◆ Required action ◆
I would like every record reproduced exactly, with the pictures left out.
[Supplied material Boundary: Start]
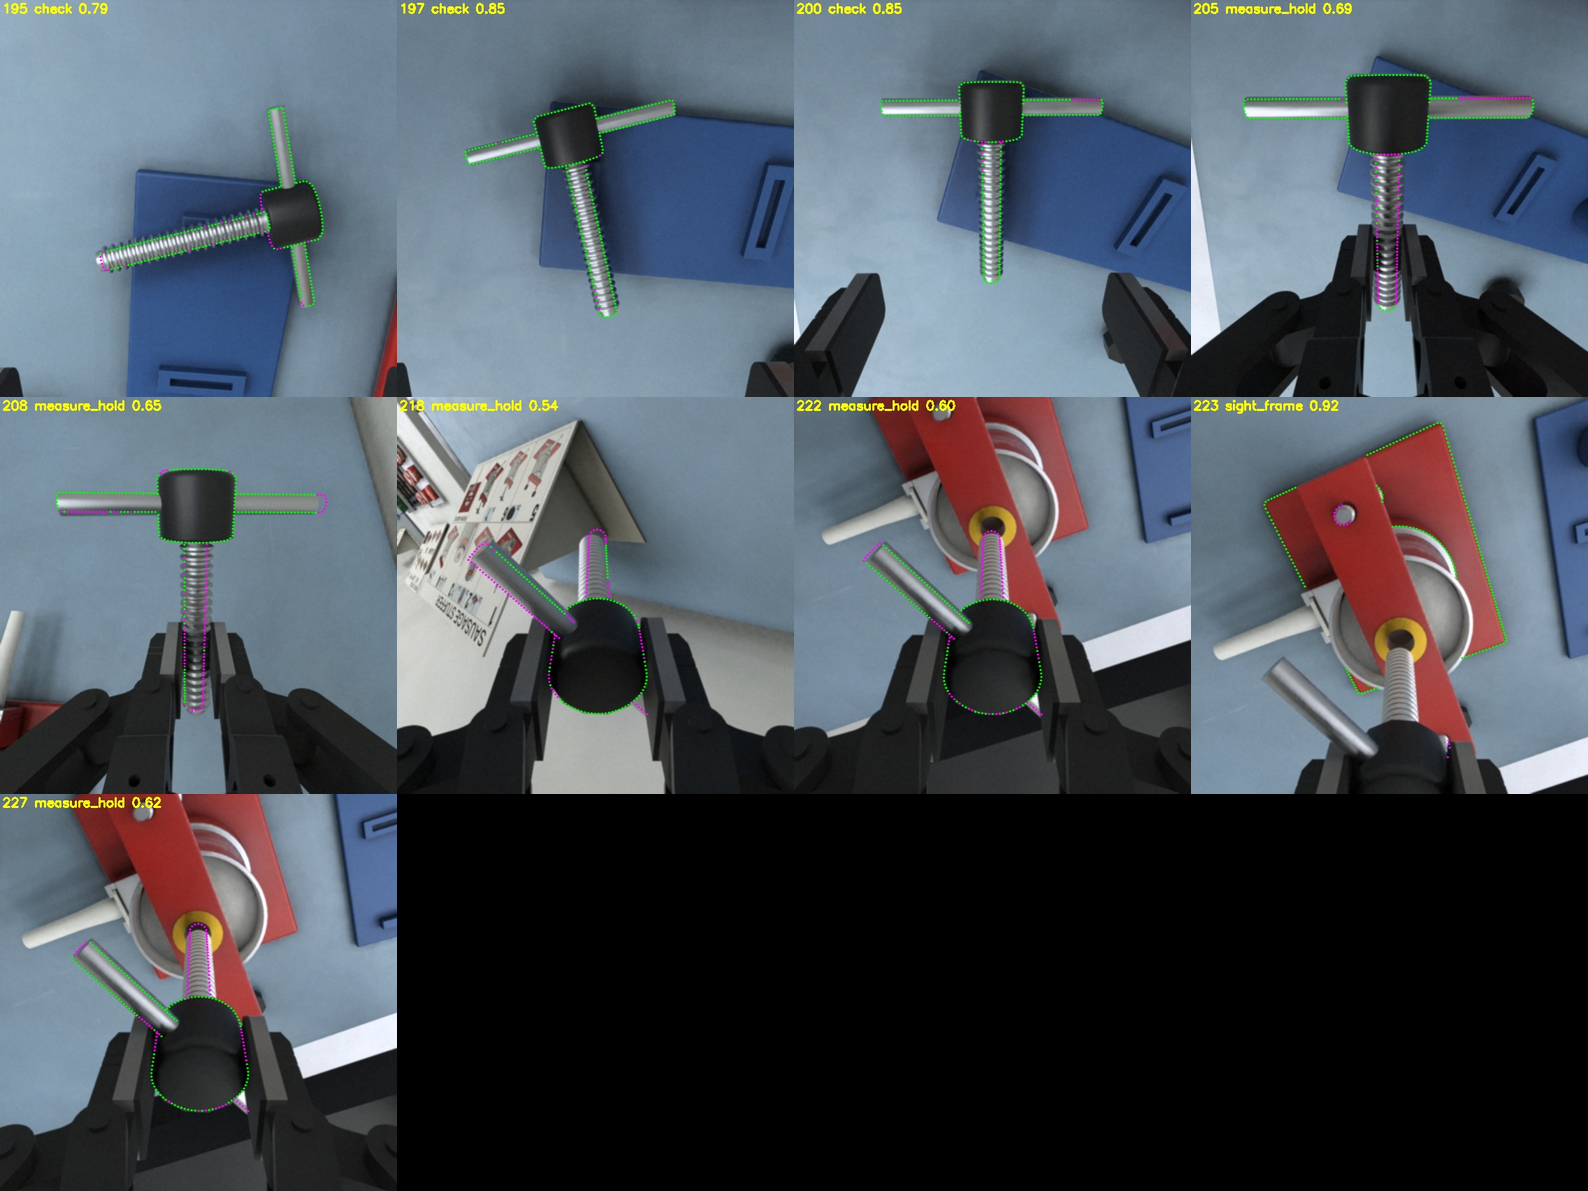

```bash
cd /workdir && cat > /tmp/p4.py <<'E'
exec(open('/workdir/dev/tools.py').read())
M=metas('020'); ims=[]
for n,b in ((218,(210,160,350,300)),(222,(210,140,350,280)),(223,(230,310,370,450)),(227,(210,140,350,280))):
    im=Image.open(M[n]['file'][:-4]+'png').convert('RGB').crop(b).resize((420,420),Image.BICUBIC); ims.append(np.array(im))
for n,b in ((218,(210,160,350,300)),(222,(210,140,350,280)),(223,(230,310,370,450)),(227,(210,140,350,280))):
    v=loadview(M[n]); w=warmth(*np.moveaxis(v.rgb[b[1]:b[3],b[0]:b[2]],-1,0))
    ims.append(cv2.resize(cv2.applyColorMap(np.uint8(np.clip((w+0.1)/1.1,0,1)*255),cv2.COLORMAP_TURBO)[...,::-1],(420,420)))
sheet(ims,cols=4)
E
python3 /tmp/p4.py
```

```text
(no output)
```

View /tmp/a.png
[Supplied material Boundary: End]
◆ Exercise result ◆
```bash
cd /workdir && cat > /tmp/p4.py <<'E'
exec(open('/workdir/dev/tools.py').read())
M=metas('020'); ims=[]
for n,b in ((218,(210,160,350,300)),(222,(210,140,350,280)),(223,(230,310,370,450)),(227,(210,140,350,280))):
    im=Image.open(M[n]['file'][:-4]+'png').convert('RGB').crop(b).resize((420,420),Image.BICUBIC); ims.append(np.array(im))
for n,b in ((218,(210,160,350,300)),(222,(210,140,350,280)),(223,(230,310,370,450)),(227,(210,140,350,280))):
    v=loadview(M[n]); w=warmth(*np.moveaxis(v.rgb[b[1]:b[3],b[0]:b[2]],-1,0))
    ims.append(cv2.resize(cv2.applyColorMap(np.uint8(np.clip((w+0.1)/1.1,0,1)*255),cv2.COLORMAP_TURBO)[...,::-1],(420,420)))
sheet(ims,cols=4)
E
python3 /tmp/p4.py
```

```text
(no output)
```

View /tmp/a.png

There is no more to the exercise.